Bond market registered little impact of President-elect Trump’s press conference last week which lacked any material comment on economy or his fiscal stimulus plan. However weaker than expected retail sales data arrested the trend of rising treasury yields. UST curve shifted downward across the tenures with 2yr, 10yr and 30yr yields closing down by 2bps each to 1.19%, 2.40% and 2.98% respectively. Sovereign bonds across UK and Japan followed suite, however Bund yields rose as economic recovery in the Eurozone gains stronger footing, thereby increasing the prospect of QE tapering. 10yr Bund yields closed the week 4bps higher at 0.33%.
Against this backdrop, GCC bonds had a range-bound performance, balancing the benefits of tightening benchmark yields and favourable technical demand supply dynamics against the weakening sentiment on rally in oil prices. Credit spreads in the region as whole had slight widening bias except for highly rated liquid bonds from the UAE. Option adjusted credit spreads on BBG Barclays GCC index closed the week 2bps wider at 144bps though those on BUAEUL index were a bp tighter at 147bps. We note that these spreads were at 251bps and 235bps respectively at this time last year.
Trump election victory related exuberance is now being tested for its execution and deliverability as well its overall impact on inflation. This in turn has seen a circa 20bp decline in longer dated yields with 30yr UST yields now at 2.98% vs 3.18% in mid-December. Following the UST move, longer dated GCC bonds gained materially with likes of DUGB 43s, QTEL43s, Qatar 46s, SECO 44s, KSA 46, DP world 37s etc all rising by more than a point or two last week. In contrast shorter dated bonds remained subdued. Perpetual securities also were marginally softer as most of them have call dates within the next 2-5 years.
Reports surfaced about Oman needing liquidity support and seeking placement of deposits with Oman Central Bank from its neighbours which Omani regulators later denied. However Oman credits have lagged the market somewhat in the recent past. OMAN 26s closed with Z-spread at 292bps (+4bps on the week).
S&P’s report about sovereign rating trends in the region provided little new guidance. Sovereign bonds in the GCC continue to be well bid with sector as a whole performing in line with the universe as narrowing in longer dated Qatar and KSA sovereign spreads was counter balanced by widening spreads on Bahrain curve. Budget announcements from four of the six GCC nations reflect deficits in 2017 to be substantially lower than last year. In 2017, budget deficits for all six GCC sovereigns put together is expected to be in the range of $80 – 100 billion which will continue to see high new supply of sovereign bonds this year.
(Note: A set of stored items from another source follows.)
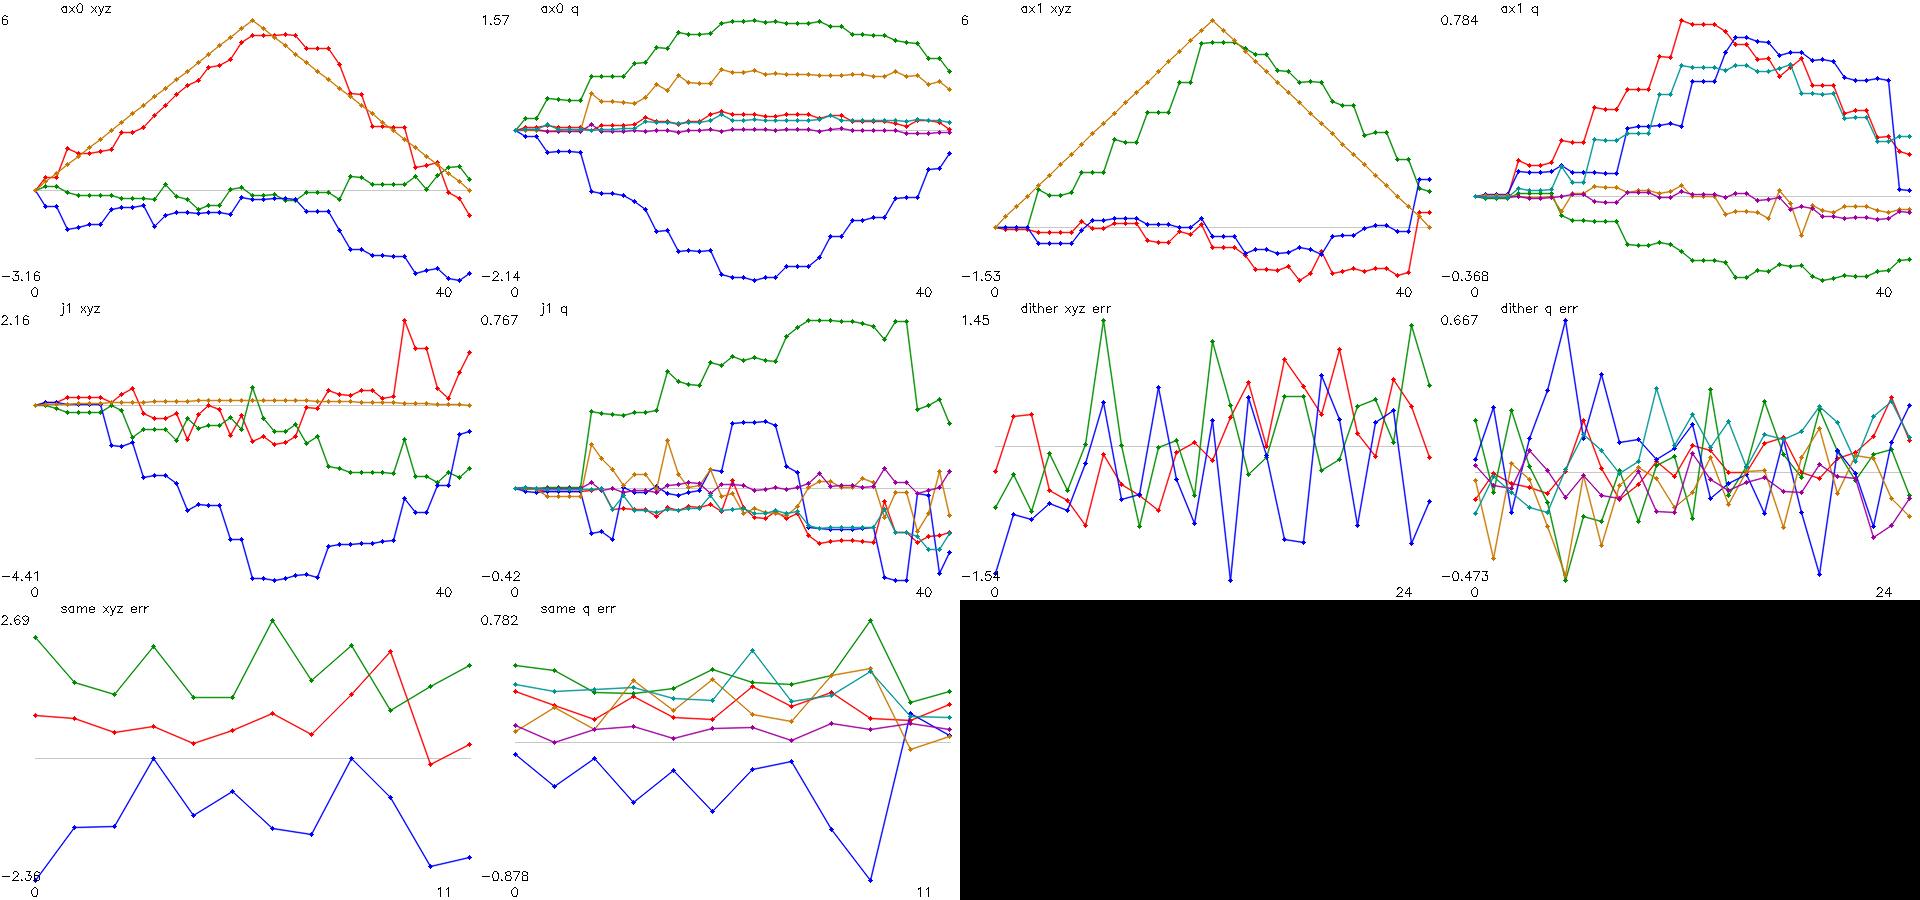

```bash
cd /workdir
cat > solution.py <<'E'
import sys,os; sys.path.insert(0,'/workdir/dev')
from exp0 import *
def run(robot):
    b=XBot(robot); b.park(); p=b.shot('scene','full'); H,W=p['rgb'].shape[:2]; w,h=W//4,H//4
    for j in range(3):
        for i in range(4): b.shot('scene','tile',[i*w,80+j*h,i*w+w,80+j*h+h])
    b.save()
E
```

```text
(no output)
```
Primary market in the region is yet to pick up pace. India’s Adani Ports priced a $500 million 5yr bond at T+215bps last week. Over two times oversubscription and tightening of circa 20bps in the final price over the initial guidance validates the continued demand for emerging market bonds, albeit at a more subdued level than what we witnessed last year. Current week has ICD, DIB and GIB on the road seeking to do benchmark deals which are likely to be met with good demand as investors collect $4.1 billion in redemptions this month. The slow start in the primary market can partly be attributed to the continued competition from the bank market. Last week saw several potential issuers such as QNB, Etihad Airways, FlyDubai etc tapping banks for bilateral/syndicated loans.
GCC bonds underperformed the wider emerging market bonds as investors got off to a slow start amid building pipeline of new issues. The underperformance is in line with the broad trend that emerging market bonds tends to outperform GCC bonds when oil prices decline. The option adjusted spreads on the BUAEUL index (liquid UAE bonds) tightened a bp to 147 bps and the yield dropped to 3.12% from 3.1%. In comparison, the OAS on the Bloomberg EM IG index tightened 2 bps to 187 bps while the yield on the same moved to 3.96% from 3.99%.